欧新宇却并未理会。我睡在前厅说罢,欧新宇留下了错愕的林清若。
他从始至终都没有问过自己为什么是她林清若,也没有计较过她为什么要逃,他如若不似传闻中的狠戾残暴,这样的夫君,应当是女子的归宿才是,那父亲为什么不让姐姐嫁过来?父亲送自己过来的打算是什么呢?这个欧新宇为什么说要送自己出府,当真是猜不透啊。
林清若和衣躺在床上,梦里都是凌乱。天色蒙蒙亮时,隐约的听到欧新宇出门才松了一口气。
林清若早早的起身,打开随嫁的箱子,不禁苦笑。有几套衣衫,只是看起来华丽非常却俗不可耐,就是一堆艳丽的绫罗绸缎,杂乱无章的凑着连在一起。在林家,当家嫡母看起来温和端庄实际霸道,就算是与大夫人交好的姨娘也多多少少都受着大夫人的压制,何况是三姨娘这种胆小怯懦的。还好的是,在林府,不受宠爱的她凡事都是亲力亲为的。已经习惯了凡事靠自己的日子,兵来将挡就是。挑出一件最素的一件,将坠饰的枚流苏拆掉,又将一套朱红色衣裙的腰带拆下,折腾了许久,却也有了一点能见人的样子。
收拾只见林清若已经坐在了前厅,水红色的衣裙,整齐的发髻显示出了已嫁作人妇的身份,发髻点缀了暗红色宝石的朱钗,略带喜气却不显张扬。

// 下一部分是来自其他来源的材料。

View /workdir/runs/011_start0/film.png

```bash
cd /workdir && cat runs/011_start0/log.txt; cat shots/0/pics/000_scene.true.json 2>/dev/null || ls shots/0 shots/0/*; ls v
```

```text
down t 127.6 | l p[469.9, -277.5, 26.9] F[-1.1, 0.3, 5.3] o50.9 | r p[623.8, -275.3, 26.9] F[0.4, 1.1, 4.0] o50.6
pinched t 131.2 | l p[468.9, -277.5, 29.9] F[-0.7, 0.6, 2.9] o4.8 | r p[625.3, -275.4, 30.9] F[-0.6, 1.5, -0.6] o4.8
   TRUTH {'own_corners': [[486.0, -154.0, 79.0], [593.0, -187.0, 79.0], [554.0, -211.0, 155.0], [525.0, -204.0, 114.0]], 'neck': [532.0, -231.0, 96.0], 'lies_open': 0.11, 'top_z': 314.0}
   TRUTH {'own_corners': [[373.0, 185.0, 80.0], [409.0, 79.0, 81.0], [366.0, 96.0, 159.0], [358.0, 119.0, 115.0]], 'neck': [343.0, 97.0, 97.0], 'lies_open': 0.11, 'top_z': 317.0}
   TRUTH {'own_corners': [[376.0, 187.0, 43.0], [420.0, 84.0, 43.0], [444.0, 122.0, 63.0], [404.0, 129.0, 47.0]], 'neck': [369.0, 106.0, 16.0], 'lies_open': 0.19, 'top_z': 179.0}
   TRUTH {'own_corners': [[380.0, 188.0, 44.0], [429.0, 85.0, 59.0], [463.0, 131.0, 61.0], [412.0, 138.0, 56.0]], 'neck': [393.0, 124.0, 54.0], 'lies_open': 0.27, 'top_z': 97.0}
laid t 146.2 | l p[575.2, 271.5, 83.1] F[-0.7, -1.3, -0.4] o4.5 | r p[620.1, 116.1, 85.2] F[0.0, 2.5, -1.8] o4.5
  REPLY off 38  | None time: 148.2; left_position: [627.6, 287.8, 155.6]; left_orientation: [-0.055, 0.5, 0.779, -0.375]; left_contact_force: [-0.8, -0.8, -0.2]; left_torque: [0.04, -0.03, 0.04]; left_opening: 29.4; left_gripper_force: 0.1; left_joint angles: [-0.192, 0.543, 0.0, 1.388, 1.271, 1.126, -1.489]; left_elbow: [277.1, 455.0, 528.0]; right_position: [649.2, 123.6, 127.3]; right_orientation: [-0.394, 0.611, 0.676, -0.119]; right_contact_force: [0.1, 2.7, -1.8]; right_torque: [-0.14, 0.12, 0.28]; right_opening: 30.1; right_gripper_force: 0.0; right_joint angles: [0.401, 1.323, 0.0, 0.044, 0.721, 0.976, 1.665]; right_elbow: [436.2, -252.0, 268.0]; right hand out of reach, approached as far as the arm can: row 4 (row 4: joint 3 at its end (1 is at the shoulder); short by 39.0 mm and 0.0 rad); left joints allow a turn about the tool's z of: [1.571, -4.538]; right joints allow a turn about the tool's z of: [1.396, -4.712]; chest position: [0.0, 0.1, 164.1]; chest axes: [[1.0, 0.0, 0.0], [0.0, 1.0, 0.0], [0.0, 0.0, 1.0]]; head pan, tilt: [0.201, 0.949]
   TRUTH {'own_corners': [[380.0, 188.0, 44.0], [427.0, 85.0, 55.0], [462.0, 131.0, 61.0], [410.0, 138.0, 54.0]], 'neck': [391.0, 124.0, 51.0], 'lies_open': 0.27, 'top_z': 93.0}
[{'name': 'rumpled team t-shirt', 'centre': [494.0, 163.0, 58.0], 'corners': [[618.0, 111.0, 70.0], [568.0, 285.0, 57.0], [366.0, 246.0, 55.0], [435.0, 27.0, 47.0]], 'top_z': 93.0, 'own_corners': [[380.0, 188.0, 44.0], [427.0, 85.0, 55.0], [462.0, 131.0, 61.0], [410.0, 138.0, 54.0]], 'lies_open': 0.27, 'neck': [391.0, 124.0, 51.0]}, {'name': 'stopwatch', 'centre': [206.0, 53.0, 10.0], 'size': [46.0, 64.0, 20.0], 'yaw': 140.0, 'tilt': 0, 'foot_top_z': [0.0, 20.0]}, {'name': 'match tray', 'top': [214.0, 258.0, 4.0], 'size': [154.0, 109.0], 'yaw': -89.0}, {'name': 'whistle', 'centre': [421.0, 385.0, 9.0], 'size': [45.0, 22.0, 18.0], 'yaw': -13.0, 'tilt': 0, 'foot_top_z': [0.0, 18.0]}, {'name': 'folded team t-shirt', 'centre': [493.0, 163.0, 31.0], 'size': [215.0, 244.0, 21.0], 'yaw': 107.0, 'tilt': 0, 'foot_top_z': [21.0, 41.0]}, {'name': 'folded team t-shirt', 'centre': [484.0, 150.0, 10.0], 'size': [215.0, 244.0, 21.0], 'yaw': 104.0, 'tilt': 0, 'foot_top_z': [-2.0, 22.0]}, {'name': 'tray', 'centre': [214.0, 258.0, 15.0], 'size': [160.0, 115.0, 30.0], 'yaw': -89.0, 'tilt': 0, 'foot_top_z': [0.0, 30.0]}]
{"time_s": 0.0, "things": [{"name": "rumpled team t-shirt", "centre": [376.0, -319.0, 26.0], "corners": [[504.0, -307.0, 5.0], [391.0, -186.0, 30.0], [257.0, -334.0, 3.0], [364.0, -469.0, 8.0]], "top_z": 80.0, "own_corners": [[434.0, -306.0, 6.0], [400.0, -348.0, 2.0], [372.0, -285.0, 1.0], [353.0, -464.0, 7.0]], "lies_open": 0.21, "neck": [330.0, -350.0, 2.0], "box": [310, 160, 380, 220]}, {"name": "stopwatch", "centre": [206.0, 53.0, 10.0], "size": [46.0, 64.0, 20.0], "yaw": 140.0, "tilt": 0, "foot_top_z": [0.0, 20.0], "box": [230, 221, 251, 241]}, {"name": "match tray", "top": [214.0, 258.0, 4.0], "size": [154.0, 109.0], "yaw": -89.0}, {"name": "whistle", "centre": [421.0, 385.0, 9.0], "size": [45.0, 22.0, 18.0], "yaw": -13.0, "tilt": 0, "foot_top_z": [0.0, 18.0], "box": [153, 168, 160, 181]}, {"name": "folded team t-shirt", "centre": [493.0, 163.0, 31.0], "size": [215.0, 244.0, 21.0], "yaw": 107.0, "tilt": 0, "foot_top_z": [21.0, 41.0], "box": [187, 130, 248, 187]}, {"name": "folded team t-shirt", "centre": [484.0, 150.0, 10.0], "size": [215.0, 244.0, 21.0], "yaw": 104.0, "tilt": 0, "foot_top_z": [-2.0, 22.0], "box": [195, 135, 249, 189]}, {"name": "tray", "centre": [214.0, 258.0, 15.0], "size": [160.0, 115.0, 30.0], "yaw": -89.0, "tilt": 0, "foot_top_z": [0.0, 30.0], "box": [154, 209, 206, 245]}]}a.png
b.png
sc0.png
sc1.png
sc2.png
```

欧新宇严肃的表情与昨日无异,礼节性的冲林清若点点头,回头到:赵信
南苑的管家赵信闻言带着一群丫鬟进门,向林清若行李道:二少夫人,在下是南苑的管家赵信,有事,夫人尽可吩咐。
林清若留意到,这位南苑的大管家并不似一般的管家一样低眉顺目,相反,这赵信看起来二十多岁的年纪,身形高大,英气逼人,一看就是练家子出身,眼中的傲气掩藏不住,当然,还有浓浓的不屑,自始至终,都没有真正看过她,只是尽职的做着些介绍。这样的人,怎么看都不像是只是一个管家。
在简单的几句介绍之后,赵信轻声却有力的低声道:林家小姐,你最好老实一点,否则,我饶不了你,你小心点。我有很多种方法,让你生不如死。**裸的威胁出口,面上缺稀松平常。
听赵信说话,林清若眉头轻皱,欧新宇和管家赵信对他的威胁,绝对不是单纯的警告,无一不说明了一点,欧家这潭水,很深。她唯一想的就是保全自己,但是,这个南院的其他人,显然不这么想。
欧家的大院占地广袤,从偏僻的南苑到主院,足足走了两柱香的功夫,一路亭台水榭,布置精巧,匠心独运,平日里看起来豪华的林府与欧府相较,就是小巫见大巫了。
在接近主院之时,林清若留意到,欧新宇放缓脚步与林清若并肩而行,伸手护住林清若的后腰,却并没有接触,保持了距离。待到达主院时,主院的妈妈已经在门口迎接了,同时站在门口的,还有昨晚出现过的欧家三少爷欧季阳,欧季阳的身边还站了一位弱柳扶风的美人儿,柳眉粉黛,清新素雅,用国色天香形容也不为过,只是李小姐,却噙着一汪眼泪。